Die Nachricht verbreitete sich wie ein Lauffeuer durch die ganze fremde Niederlassung; nur Edith und Büchner, die mit wenigen verkehrten, erfuhren davon zunächst nichts. Frau Onslow empfand tiefe Betrübnis darüber. Ihre größte Sorge war aber, wie Büchner diesen neuen Schlag ertragen würde. Sie sandte einen Boten zu Edith und bat diese um ihren Besuch. Edith erschien bald darauf. Sie erkannte sofort an Frau Onslows Miene, daß diese eine Trauerbotschaft für sie bereit halte, und fragte ängstlich, was vorgefallen sei. Frau Onslow erzählte es in möglichst schonender Weise.

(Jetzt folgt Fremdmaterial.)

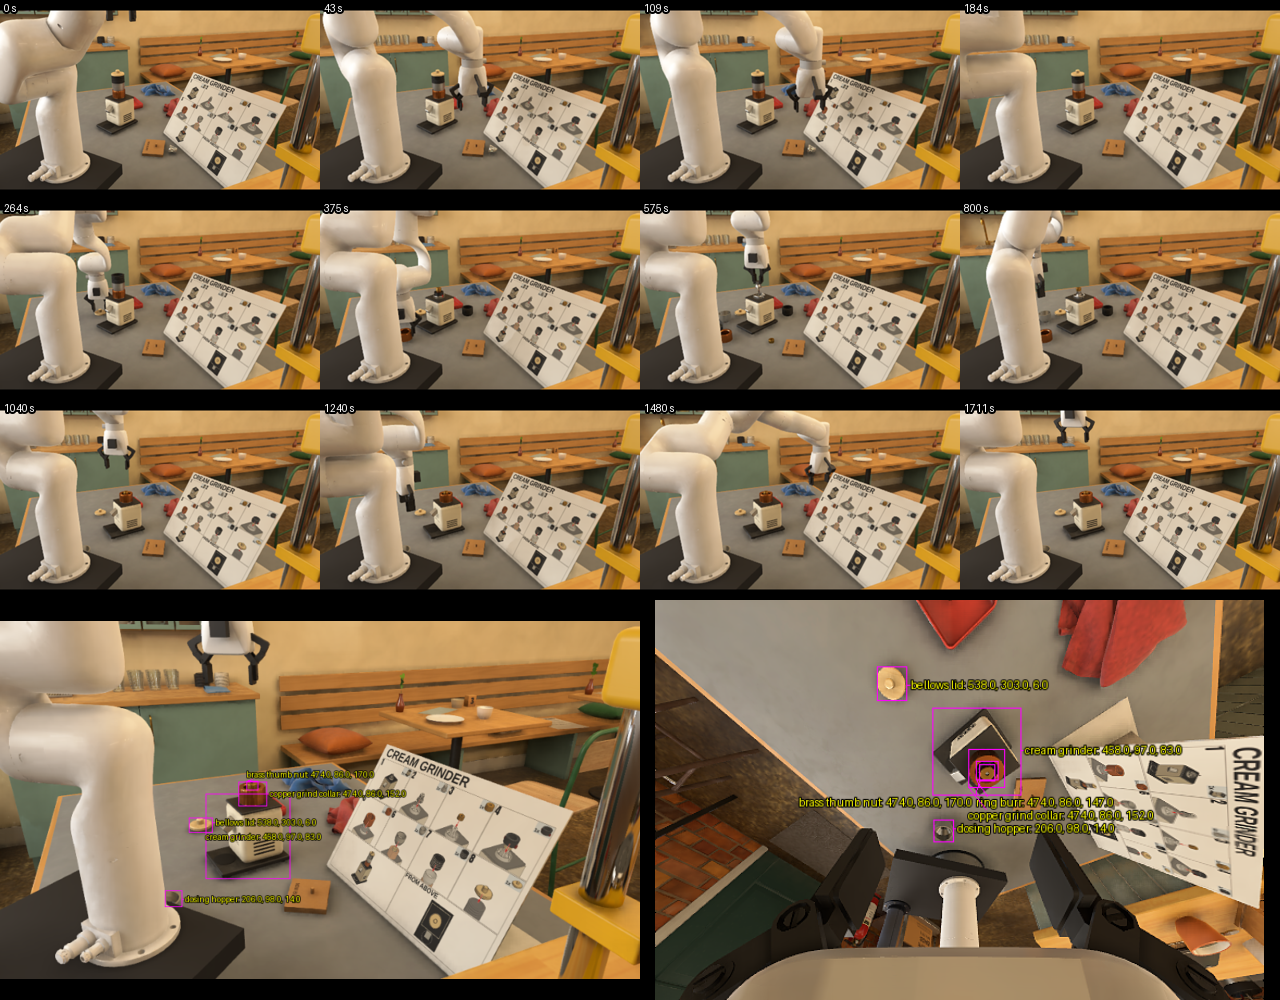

»Mein armer, armer Georg! – Der gute treue Prati!« rief Edith, und dann brach sie in Tränen aus. – »Wie soll ich es Georg mitteilen?« sagte sie weinend. »Ach, ich bin recht unglücklich, ich fühle mich vollständig ratlos.«
Frau Onslow erbot sich, die schwere Aufgabe zu übernehmen, Büchner die Nachricht von dem Tode seines Freundes zu bringen. Davon wollte Edith nichts hören. »Nein,« sagte sie, »das darf ich niemand überlassen. – Aber, liebe Frau Onslow, kommen Sie in einer Stunde etwa; dann ist es wohl besser für ihn, auch noch andere als mich zu sehen.«
Die mutige kleine Frau trocknete ihre heißen Tränen und machte sich auf den Weg, die schwere Pflicht zu erfüllen, die sie sich auferlegt hatte.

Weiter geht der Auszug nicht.